The film also reveals that deciding to perform a late abortion is often an extremely difficult choice for the doctors as well as the patients and not something the providers do automatically when a woman comes to them. One of the most compelling scenes occurs when Drs. Sella and Robinson have a heart-wrenching disagreement over whether to proceed with a late abortion for a young woman, evaluating whether her reason is valid enough and lamenting that the ability of the woman to tell her story could affect the final decision. It’s a pivotal moment that also brings into focus the concerns of the American people; while less than one percent of the abortions performed in the country occur in the third trimester, the procedure is often the centerpiece of the antiabortion movement, but even pro-choice supporters will find themselves questioning the efficacy of all late abortions. The women come to the doctors for many reasons, ranging from the health of the child to economic situations to admitting that they either didn’t know or refused to accept that they were pregnant until it was too late. “It’s guilt no matter which way you go,” one desperate patient, whose child would be born with severe disabilities and would likely die within a year, tells Dr.

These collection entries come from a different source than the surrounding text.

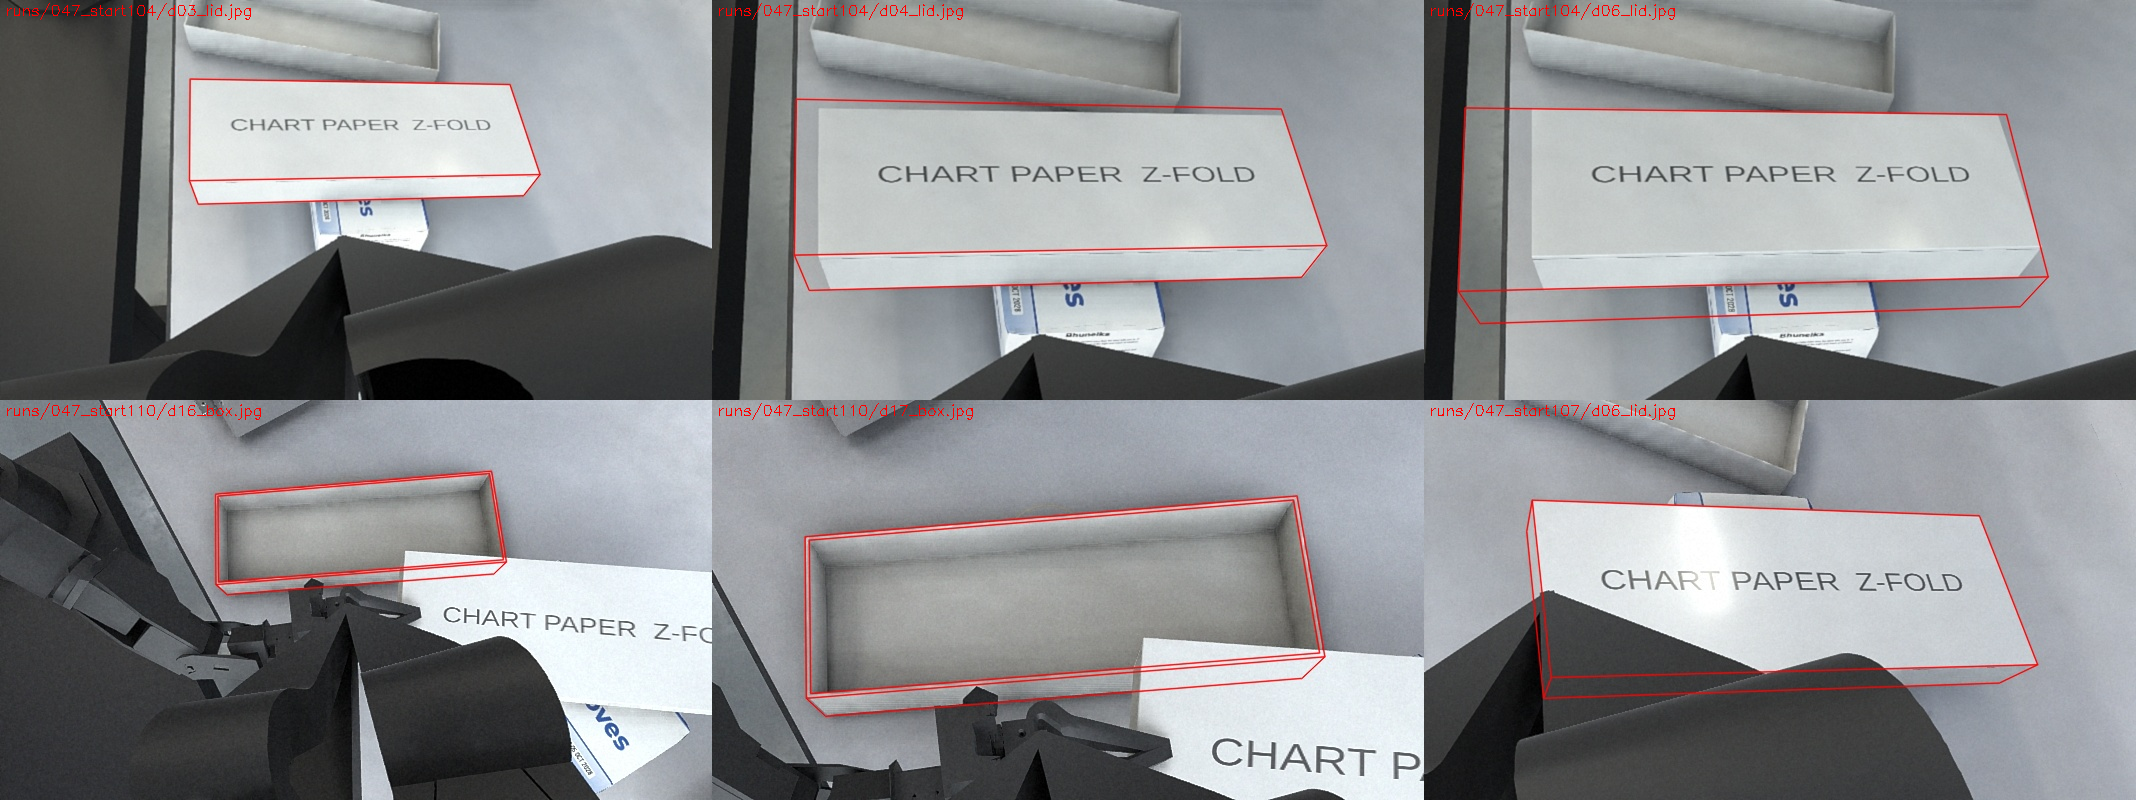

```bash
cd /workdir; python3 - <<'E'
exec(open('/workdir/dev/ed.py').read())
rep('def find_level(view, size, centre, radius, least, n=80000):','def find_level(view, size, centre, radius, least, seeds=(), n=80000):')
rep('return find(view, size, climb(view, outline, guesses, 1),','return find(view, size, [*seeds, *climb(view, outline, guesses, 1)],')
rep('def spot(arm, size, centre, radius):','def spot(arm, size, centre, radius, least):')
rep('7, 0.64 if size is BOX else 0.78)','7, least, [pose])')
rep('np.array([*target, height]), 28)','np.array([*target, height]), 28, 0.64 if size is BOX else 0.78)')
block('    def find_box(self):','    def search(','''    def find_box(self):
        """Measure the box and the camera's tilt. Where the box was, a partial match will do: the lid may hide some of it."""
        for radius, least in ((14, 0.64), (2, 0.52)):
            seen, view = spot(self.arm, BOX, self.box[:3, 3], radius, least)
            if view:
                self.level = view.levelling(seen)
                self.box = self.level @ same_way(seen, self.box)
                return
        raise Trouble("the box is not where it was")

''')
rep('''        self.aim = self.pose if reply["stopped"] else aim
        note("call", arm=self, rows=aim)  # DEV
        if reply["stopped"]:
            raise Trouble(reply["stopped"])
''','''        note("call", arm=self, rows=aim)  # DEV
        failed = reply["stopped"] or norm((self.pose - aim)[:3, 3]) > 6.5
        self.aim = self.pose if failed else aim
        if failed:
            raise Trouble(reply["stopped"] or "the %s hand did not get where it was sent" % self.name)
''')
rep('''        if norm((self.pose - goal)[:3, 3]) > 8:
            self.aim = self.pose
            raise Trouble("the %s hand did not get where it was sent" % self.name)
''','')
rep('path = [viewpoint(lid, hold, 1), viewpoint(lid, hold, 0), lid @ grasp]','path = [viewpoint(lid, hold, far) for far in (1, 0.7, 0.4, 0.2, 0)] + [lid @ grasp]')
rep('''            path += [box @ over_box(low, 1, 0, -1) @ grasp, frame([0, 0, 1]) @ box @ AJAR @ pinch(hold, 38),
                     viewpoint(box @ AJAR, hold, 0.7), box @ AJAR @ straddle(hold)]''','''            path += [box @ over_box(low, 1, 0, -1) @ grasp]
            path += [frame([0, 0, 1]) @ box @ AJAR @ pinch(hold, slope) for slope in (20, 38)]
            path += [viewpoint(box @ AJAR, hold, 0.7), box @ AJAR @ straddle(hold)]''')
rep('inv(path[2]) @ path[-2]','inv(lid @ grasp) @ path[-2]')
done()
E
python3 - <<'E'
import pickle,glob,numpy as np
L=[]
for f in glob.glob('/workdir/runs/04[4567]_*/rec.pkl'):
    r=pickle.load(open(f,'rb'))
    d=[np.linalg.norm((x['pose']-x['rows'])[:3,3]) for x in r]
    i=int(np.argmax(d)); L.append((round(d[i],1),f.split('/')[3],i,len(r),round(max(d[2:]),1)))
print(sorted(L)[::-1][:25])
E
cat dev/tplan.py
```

Sella. “Guilt if you go ahead and do what we’re doing, or bring him into this world and then he doesn’t have any quality of life.” Although Shane and Wilson include footage of protestors, news reports, and congressional hearings, After Tiller is a powerful, deeply emotional documentary about the doctors and patients who must make impossible choices and live with their decisions for the rest of their lives. The film, which raises fascinating, difficult questions for which there are no easy answers, opens September 20 at Film Forum and the Film Society of Lincoln Center. Shane (Bi the Way) and Wilson will be at Film Forum on September 20-21 at the 8:10 screenings and September 22 at 4:30 to discuss the film; they will also participate in a series of Q&As at Lincoln Center, including September 20 at 7:00 with NARAL Pro-Choice New York, September 21 at 7:00 with the New York Abortion Access Fund, September 22 at 3:00 with Nancy Northup of the Center for Reproductive Rights, and September 26 at 7:00 with Dr. Sara Miller of the Reproductive Health Access Project, in addition to a panel discussion on September 23 at 7:00 with Kassi Underwood of Exhale.